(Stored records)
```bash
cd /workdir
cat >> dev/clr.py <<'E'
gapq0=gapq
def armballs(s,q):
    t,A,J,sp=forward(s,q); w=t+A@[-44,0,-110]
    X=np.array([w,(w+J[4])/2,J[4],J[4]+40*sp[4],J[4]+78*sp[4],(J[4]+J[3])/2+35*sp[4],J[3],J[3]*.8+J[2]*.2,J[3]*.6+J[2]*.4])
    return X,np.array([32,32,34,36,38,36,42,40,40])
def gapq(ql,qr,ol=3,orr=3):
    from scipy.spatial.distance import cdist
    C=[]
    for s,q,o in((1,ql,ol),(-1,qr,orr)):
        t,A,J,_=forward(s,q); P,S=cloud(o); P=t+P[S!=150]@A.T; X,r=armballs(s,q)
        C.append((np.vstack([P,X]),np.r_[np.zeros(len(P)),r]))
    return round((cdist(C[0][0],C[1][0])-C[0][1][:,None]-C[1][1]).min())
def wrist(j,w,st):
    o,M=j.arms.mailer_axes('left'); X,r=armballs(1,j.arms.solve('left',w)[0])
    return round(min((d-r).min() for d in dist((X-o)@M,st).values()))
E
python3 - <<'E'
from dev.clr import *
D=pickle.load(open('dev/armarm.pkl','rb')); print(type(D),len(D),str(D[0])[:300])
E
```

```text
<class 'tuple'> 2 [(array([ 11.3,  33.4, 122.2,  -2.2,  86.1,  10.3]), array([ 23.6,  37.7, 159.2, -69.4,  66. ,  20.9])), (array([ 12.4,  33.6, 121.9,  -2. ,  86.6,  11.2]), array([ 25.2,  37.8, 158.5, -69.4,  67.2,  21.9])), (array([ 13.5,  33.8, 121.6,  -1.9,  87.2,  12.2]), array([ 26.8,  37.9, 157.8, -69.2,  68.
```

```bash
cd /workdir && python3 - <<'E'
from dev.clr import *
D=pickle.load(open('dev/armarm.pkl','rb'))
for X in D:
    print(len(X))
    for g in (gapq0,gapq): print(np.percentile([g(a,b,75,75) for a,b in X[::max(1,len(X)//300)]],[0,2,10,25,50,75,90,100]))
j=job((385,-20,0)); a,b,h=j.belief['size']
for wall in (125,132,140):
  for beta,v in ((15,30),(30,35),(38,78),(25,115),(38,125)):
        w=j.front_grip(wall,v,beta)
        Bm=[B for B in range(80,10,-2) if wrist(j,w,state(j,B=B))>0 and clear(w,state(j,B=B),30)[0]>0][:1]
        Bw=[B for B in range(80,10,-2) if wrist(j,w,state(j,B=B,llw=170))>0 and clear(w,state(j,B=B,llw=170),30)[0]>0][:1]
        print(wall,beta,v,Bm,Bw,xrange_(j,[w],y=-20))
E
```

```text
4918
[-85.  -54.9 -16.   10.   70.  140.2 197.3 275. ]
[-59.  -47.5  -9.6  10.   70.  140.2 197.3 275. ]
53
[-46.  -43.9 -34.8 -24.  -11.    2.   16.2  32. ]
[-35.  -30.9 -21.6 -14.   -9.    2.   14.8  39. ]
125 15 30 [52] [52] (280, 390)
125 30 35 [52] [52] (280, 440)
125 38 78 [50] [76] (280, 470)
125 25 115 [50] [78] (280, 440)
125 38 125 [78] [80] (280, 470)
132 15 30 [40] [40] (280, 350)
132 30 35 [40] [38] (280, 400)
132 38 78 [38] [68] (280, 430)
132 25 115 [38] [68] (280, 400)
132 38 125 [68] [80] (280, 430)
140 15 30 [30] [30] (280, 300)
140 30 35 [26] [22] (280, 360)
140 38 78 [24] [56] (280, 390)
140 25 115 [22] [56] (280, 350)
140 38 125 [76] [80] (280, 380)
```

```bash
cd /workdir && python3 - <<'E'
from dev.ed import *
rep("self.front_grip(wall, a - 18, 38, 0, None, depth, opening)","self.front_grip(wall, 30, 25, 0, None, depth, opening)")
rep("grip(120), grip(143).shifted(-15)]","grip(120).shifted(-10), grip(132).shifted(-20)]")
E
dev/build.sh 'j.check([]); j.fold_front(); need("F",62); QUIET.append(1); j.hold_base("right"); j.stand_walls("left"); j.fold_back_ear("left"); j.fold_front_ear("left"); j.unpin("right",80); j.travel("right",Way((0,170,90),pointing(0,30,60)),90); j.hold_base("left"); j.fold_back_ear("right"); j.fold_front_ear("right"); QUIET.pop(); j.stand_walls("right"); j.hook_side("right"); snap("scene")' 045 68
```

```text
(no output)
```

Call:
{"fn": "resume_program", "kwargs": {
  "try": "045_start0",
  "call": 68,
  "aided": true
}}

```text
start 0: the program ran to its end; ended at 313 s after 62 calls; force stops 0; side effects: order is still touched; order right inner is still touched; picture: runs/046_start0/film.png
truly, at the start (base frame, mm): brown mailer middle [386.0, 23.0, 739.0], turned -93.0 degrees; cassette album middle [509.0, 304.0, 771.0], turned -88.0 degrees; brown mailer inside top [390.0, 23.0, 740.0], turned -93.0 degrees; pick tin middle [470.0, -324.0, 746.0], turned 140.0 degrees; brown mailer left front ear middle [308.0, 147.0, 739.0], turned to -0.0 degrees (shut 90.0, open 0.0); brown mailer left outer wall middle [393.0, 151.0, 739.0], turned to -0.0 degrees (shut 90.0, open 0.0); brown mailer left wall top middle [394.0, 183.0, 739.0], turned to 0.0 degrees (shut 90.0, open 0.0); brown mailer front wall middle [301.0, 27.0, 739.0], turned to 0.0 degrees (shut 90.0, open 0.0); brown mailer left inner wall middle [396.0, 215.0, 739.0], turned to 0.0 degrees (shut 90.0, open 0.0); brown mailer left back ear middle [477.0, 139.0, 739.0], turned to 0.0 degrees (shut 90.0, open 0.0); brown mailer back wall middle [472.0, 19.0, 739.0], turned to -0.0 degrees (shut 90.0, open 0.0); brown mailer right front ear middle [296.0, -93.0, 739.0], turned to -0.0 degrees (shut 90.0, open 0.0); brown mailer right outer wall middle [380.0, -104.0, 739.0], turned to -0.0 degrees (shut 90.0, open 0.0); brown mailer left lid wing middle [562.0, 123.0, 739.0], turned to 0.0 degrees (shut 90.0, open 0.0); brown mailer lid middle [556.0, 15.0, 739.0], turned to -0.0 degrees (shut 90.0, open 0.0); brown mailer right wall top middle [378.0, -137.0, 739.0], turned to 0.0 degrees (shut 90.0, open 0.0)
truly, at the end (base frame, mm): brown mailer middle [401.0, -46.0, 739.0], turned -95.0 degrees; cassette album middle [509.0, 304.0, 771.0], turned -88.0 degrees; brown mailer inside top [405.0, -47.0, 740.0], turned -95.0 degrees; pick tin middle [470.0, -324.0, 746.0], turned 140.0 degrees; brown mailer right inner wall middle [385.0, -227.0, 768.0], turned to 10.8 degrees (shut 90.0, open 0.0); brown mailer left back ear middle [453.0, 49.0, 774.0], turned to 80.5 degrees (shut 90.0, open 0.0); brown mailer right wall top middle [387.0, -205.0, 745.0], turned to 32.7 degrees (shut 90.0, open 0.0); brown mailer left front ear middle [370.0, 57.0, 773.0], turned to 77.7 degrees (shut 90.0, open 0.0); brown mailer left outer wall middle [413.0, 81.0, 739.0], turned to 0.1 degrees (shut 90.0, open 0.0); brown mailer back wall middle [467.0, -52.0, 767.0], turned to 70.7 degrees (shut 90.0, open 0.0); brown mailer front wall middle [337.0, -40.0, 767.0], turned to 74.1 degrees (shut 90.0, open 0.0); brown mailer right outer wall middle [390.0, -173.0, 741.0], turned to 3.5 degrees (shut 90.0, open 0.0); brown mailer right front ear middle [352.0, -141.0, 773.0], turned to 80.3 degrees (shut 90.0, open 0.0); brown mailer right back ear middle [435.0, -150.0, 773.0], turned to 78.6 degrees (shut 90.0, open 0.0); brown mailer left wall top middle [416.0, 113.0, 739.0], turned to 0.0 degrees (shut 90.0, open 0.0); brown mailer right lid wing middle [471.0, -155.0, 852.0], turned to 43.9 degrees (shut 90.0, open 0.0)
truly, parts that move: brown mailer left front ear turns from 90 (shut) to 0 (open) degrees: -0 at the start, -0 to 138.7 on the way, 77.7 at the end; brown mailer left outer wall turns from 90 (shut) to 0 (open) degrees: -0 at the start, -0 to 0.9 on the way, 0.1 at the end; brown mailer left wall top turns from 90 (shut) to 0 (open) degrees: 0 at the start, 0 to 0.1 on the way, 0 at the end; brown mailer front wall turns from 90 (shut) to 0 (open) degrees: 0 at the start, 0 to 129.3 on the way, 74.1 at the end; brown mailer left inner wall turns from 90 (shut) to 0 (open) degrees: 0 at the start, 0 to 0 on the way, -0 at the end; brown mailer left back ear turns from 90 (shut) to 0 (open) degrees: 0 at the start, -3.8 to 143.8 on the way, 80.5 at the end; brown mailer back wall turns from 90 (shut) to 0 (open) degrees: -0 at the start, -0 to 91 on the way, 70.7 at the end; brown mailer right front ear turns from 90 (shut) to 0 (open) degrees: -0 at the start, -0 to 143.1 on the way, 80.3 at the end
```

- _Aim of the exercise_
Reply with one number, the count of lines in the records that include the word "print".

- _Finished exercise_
4